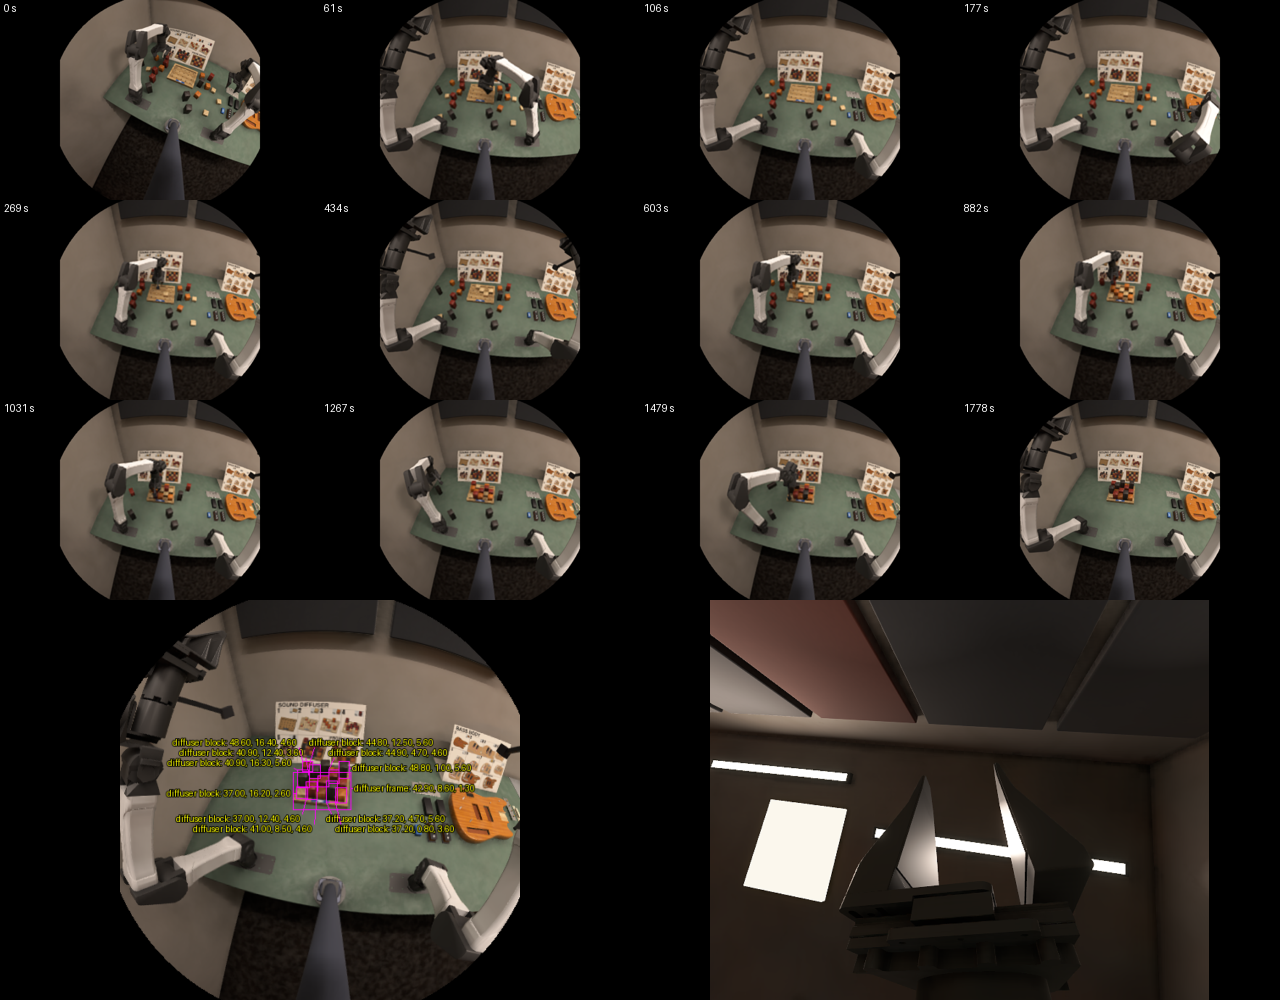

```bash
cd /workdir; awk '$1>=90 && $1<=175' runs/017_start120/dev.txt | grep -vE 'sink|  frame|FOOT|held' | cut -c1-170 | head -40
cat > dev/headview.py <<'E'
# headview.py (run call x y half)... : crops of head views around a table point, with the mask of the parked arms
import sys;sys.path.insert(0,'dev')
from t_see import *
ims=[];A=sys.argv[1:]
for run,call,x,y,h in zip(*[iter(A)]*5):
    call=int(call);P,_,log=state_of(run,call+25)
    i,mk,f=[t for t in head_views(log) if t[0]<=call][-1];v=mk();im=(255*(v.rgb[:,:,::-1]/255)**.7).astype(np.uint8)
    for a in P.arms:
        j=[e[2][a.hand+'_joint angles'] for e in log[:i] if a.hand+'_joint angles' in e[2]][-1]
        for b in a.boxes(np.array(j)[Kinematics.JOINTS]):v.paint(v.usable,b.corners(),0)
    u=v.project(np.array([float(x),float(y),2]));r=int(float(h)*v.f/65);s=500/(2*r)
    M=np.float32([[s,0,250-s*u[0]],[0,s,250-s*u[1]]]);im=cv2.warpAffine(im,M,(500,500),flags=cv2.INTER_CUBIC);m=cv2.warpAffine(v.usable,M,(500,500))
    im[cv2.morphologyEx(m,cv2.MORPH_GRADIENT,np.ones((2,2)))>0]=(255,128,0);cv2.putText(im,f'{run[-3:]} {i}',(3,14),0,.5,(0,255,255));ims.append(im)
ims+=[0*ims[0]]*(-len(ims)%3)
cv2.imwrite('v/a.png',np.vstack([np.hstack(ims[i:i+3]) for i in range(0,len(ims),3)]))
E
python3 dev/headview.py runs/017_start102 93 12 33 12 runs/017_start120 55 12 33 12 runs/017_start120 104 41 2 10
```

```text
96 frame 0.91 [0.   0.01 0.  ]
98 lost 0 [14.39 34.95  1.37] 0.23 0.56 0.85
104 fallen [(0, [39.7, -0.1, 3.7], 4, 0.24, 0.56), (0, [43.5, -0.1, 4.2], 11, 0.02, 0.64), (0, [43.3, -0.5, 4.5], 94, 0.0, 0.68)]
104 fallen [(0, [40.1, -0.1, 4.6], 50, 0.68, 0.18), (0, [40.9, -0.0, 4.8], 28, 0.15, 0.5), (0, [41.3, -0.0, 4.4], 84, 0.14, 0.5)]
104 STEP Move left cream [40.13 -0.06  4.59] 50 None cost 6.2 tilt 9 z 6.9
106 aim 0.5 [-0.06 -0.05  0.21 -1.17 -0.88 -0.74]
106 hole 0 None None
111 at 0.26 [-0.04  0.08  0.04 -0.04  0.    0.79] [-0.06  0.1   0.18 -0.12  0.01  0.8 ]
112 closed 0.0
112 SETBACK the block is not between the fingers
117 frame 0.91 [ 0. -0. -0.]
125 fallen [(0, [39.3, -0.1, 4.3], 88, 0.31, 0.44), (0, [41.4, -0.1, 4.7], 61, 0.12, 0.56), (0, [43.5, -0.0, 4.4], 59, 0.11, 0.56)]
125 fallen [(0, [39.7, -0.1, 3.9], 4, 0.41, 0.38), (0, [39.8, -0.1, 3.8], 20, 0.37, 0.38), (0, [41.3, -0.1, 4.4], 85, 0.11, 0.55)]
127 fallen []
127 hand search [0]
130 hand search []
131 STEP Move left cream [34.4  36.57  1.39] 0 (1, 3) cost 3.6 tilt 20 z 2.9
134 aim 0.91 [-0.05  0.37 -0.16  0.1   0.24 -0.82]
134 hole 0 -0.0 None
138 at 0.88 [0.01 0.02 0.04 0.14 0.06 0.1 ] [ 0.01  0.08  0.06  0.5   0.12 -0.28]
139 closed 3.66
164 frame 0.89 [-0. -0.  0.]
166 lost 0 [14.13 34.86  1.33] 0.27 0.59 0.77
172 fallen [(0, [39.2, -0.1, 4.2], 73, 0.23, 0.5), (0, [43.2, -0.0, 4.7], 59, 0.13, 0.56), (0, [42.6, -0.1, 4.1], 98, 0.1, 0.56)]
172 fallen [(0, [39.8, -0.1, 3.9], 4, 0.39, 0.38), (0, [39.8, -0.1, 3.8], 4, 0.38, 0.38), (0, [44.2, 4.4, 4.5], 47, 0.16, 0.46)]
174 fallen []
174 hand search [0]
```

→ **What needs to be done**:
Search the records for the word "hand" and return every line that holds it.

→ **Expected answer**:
        j=[e[2][a.hand+'_joint angles'] for e in log[:i] if a.hand+'_joint angles' in e[2]][-1]
127 hand search [0]
130 hand search []
174 hand search [0]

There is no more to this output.